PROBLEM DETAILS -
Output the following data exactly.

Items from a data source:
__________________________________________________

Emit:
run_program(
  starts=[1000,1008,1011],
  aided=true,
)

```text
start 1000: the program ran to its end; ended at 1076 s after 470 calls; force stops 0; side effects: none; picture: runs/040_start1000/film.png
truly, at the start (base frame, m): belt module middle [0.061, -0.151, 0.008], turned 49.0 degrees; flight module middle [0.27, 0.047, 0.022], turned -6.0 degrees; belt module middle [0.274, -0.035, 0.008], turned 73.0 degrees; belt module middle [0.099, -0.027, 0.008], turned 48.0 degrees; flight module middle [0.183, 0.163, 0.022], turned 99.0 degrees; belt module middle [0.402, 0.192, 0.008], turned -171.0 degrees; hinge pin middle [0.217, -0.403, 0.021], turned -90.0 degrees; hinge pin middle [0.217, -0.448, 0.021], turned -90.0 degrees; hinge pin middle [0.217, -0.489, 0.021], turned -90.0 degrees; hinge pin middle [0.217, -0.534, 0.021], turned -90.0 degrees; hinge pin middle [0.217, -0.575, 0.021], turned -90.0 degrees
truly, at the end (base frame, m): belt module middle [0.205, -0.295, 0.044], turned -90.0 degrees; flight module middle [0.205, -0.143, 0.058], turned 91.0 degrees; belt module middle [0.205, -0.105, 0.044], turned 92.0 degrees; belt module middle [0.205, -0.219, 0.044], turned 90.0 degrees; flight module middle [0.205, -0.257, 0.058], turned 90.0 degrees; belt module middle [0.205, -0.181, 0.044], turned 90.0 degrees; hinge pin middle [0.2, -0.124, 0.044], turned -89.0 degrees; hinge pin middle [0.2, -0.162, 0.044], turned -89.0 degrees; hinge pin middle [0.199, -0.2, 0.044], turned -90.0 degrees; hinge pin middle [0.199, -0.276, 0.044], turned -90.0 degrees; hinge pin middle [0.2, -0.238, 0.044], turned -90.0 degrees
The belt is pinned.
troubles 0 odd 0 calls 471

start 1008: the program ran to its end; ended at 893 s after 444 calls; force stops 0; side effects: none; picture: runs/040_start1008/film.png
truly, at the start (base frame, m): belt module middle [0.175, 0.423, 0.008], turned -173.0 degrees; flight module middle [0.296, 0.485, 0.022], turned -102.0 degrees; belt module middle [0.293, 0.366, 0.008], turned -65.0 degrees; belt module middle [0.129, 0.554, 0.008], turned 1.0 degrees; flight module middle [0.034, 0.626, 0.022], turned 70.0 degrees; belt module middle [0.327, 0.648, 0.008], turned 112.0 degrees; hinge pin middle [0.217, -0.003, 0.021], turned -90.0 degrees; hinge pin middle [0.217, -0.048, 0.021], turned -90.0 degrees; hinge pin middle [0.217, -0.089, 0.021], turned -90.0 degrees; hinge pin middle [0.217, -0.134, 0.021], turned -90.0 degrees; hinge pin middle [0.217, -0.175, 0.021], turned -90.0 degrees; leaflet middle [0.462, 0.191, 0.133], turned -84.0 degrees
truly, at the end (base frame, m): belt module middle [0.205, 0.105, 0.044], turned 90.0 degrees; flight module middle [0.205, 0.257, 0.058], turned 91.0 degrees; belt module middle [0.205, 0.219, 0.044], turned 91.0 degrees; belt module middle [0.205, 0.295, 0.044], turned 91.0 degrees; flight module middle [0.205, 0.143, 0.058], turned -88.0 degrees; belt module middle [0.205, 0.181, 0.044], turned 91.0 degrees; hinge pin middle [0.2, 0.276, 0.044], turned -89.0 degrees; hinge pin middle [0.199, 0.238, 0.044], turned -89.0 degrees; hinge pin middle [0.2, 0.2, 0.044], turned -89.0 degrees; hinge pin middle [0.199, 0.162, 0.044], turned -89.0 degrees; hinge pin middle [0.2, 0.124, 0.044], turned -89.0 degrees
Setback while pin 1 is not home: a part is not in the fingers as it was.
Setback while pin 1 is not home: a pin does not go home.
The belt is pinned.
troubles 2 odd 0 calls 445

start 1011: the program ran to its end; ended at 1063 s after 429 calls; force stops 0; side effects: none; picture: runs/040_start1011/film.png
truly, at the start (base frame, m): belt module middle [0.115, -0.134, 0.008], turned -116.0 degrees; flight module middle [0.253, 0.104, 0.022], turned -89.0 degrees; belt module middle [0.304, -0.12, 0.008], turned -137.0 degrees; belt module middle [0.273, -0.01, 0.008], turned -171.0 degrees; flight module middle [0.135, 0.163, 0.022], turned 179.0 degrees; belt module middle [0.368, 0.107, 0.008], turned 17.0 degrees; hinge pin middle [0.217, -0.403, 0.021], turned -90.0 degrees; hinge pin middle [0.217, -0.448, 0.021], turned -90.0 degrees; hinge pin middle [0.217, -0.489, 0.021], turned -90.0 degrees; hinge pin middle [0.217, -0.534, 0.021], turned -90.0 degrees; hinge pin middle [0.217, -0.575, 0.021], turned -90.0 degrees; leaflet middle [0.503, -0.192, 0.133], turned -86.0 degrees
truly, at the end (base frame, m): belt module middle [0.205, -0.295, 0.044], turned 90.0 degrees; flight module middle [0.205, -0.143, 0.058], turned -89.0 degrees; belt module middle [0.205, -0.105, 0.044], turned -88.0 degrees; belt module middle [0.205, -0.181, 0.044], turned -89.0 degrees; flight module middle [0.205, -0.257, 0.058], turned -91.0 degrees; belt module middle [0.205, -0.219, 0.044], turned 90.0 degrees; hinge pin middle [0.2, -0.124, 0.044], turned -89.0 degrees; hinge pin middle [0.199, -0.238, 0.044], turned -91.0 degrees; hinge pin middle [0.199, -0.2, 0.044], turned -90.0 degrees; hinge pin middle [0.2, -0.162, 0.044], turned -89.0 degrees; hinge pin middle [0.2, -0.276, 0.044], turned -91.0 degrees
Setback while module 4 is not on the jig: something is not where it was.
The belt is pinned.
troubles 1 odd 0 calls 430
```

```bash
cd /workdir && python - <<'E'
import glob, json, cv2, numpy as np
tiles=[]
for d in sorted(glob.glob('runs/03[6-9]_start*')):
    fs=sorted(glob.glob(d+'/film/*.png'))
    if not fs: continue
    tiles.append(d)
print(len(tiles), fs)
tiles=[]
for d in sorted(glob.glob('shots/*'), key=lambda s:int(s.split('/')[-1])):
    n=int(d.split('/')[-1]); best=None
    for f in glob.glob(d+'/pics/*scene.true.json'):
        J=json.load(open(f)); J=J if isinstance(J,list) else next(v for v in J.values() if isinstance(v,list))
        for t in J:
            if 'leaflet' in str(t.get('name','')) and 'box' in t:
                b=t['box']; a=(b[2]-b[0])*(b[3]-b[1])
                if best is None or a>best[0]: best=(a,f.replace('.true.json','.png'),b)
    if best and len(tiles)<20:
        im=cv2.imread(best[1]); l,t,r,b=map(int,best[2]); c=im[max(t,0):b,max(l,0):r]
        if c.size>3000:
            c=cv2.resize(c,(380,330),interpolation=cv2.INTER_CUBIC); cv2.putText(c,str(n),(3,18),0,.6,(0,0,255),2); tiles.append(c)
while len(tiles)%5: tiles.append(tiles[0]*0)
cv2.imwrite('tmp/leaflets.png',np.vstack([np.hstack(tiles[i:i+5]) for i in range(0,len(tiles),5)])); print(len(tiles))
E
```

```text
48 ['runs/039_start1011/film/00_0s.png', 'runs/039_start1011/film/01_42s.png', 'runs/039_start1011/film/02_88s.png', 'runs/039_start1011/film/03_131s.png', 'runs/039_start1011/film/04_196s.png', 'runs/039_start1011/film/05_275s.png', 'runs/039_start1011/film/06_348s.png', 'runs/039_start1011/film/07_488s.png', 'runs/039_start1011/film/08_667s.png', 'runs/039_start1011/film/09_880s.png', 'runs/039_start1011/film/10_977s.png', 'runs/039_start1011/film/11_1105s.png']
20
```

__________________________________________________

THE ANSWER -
Emit:
run_program(
  starts=[1000,1008,1011],
  aided=true,
)

```text
start 1000: the program ran to its end; ended at 1076 s after 470 calls; force stops 0; side effects: none; picture: runs/040_start1000/film.png
truly, at the start (base frame, m): belt module middle [0.061, -0.151, 0.008], turned 49.0 degrees; flight module middle [0.27, 0.047, 0.022], turned -6.0 degrees; belt module middle [0.274, -0.035, 0.008], turned 73.0 degrees; belt module middle [0.099, -0.027, 0.008], turned 48.0 degrees; flight module middle [0.183, 0.163, 0.022], turned 99.0 degrees; belt module middle [0.402, 0.192, 0.008], turned -171.0 degrees; hinge pin middle [0.217, -0.403, 0.021], turned -90.0 degrees; hinge pin middle [0.217, -0.448, 0.021], turned -90.0 degrees; hinge pin middle [0.217, -0.489, 0.021], turned -90.0 degrees; hinge pin middle [0.217, -0.534, 0.021], turned -90.0 degrees; hinge pin middle [0.217, -0.575, 0.021], turned -90.0 degrees
truly, at the end (base frame, m): belt module middle [0.205, -0.295, 0.044], turned -90.0 degrees; flight module middle [0.205, -0.143, 0.058], turned 91.0 degrees; belt module middle [0.205, -0.105, 0.044], turned 92.0 degrees; belt module middle [0.205, -0.219, 0.044], turned 90.0 degrees; flight module middle [0.205, -0.257, 0.058], turned 90.0 degrees; belt module middle [0.205, -0.181, 0.044], turned 90.0 degrees; hinge pin middle [0.2, -0.124, 0.044], turned -89.0 degrees; hinge pin middle [0.2, -0.162, 0.044], turned -89.0 degrees; hinge pin middle [0.199, -0.2, 0.044], turned -90.0 degrees; hinge pin middle [0.199, -0.276, 0.044], turned -90.0 degrees; hinge pin middle [0.2, -0.238, 0.044], turned -90.0 degrees
The belt is pinned.
troubles 0 odd 0 calls 471

start 1008: the program ran to its end; ended at 893 s after 444 calls; force stops 0; side effects: none; picture: runs/040_start1008/film.png
truly, at the start (base frame, m): belt module middle [0.175, 0.423, 0.008], turned -173.0 degrees; flight module middle [0.296, 0.485, 0.022], turned -102.0 degrees; belt module middle [0.293, 0.366, 0.008], turned -65.0 degrees; belt module middle [0.129, 0.554, 0.008], turned 1.0 degrees; flight module middle [0.034, 0.626, 0.022], turned 70.0 degrees; belt module middle [0.327, 0.648, 0.008], turned 112.0 degrees; hinge pin middle [0.217, -0.003, 0.021], turned -90.0 degrees; hinge pin middle [0.217, -0.048, 0.021], turned -90.0 degrees; hinge pin middle [0.217, -0.089, 0.021], turned -90.0 degrees; hinge pin middle [0.217, -0.134, 0.021], turned -90.0 degrees; hinge pin middle [0.217, -0.175, 0.021], turned -90.0 degrees; leaflet middle [0.462, 0.191, 0.133], turned -84.0 degrees
truly, at the end (base frame, m): belt module middle [0.205, 0.105, 0.044], turned 90.0 degrees; flight module middle [0.205, 0.257, 0.058], turned 91.0 degrees; belt module middle [0.205, 0.219, 0.044], turned 91.0 degrees; belt module middle [0.205, 0.295, 0.044], turned 91.0 degrees; flight module middle [0.205, 0.143, 0.058], turned -88.0 degrees; belt module middle [0.205, 0.181, 0.044], turned 91.0 degrees; hinge pin middle [0.2, 0.276, 0.044], turned -89.0 degrees; hinge pin middle [0.199, 0.238, 0.044], turned -89.0 degrees; hinge pin middle [0.2, 0.2, 0.044], turned -89.0 degrees; hinge pin middle [0.199, 0.162, 0.044], turned -89.0 degrees; hinge pin middle [0.2, 0.124, 0.044], turned -89.0 degrees
Setback while pin 1 is not home: a part is not in the fingers as it was.
Setback while pin 1 is not home: a pin does not go home.
The belt is pinned.
troubles 2 odd 0 calls 445

start 1011: the program ran to its end; ended at 1063 s after 429 calls; force stops 0; side effects: none; picture: runs/040_start1011/film.png
truly, at the start (base frame, m): belt module middle [0.115, -0.134, 0.008], turned -116.0 degrees; flight module middle [0.253, 0.104, 0.022], turned -89.0 degrees; belt module middle [0.304, -0.12, 0.008], turned -137.0 degrees; belt module middle [0.273, -0.01, 0.008], turned -171.0 degrees; flight module middle [0.135, 0.163, 0.022], turned 179.0 degrees; belt module middle [0.368, 0.107, 0.008], turned 17.0 degrees; hinge pin middle [0.217, -0.403, 0.021], turned -90.0 degrees; hinge pin middle [0.217, -0.448, 0.021], turned -90.0 degrees; hinge pin middle [0.217, -0.489, 0.021], turned -90.0 degrees; hinge pin middle [0.217, -0.534, 0.021], turned -90.0 degrees; hinge pin middle [0.217, -0.575, 0.021], turned -90.0 degrees; leaflet middle [0.503, -0.192, 0.133], turned -86.0 degrees
truly, at the end (base frame, m): belt module middle [0.205, -0.295, 0.044], turned 90.0 degrees; flight module middle [0.205, -0.143, 0.058], turned -89.0 degrees; belt module middle [0.205, -0.105, 0.044], turned -88.0 degrees; belt module middle [0.205, -0.181, 0.044], turned -89.0 degrees; flight module middle [0.205, -0.257, 0.058], turned -91.0 degrees; belt module middle [0.205, -0.219, 0.044], turned 90.0 degrees; hinge pin middle [0.2, -0.124, 0.044], turned -89.0 degrees; hinge pin middle [0.199, -0.238, 0.044], turned -91.0 degrees; hinge pin middle [0.199, -0.2, 0.044], turned -90.0 degrees; hinge pin middle [0.2, -0.162, 0.044], turned -89.0 degrees; hinge pin middle [0.2, -0.276, 0.044], turned -91.0 degrees
Setback while module 4 is not on the jig: something is not where it was.
The belt is pinned.
troubles 1 odd 0 calls 430
```

```bash
cd /workdir && python - <<'E'
import glob, json, cv2, numpy as np
tiles=[]
for d in sorted(glob.glob('runs/03[6-9]_start*')):
    fs=sorted(glob.glob(d+'/film/*.png'))
    if not fs: continue
    tiles.append(d)
print(len(tiles), fs)
tiles=[]
for d in sorted(glob.glob('shots/*'), key=lambda s:int(s.split('/')[-1])):
    n=int(d.split('/')[-1]); best=None
    for f in glob.glob(d+'/pics/*scene.true.json'):
        J=json.load(open(f)); J=J if isinstance(J,list) else next(v for v in J.values() if isinstance(v,list))
        for t in J:
            if 'leaflet' in str(t.get('name','')) and 'box' in t:
                b=t['box']; a=(b[2]-b[0])*(b[3]-b[1])
                if best is None or a>best[0]: best=(a,f.replace('.true.json','.png'),b)
    if best and len(tiles)<20:
        im=cv2.imread(best[1]); l,t,r,b=map(int,best[2]); c=im[max(t,0):b,max(l,0):r]
        if c.size>3000:
            c=cv2.resize(c,(380,330),interpolation=cv2.INTER_CUBIC); cv2.putText(c,str(n),(3,18),0,.6,(0,0,255),2); tiles.append(c)
while len(tiles)%5: tiles.append(tiles[0]*0)
cv2.imwrite('tmp/leaflets.png',np.vstack([np.hstack(tiles[i:i+5]) for i in range(0,len(tiles),5)])); print(len(tiles))
E
```

```text
48 ['runs/039_start1011/film/00_0s.png', 'runs/039_start1011/film/01_42s.png', 'runs/039_start1011/film/02_88s.png', 'runs/039_start1011/film/03_131s.png', 'runs/039_start1011/film/04_196s.png', 'runs/039_start1011/film/05_275s.png', 'runs/039_start1011/film/06_348s.png', 'runs/039_start1011/film/07_488s.png', 'runs/039_start1011/film/08_667s.png', 'runs/039_start1011/film/09_880s.png', 'runs/039_start1011/film/10_977s.png', 'runs/039_start1011/film/11_1105s.png']
20
```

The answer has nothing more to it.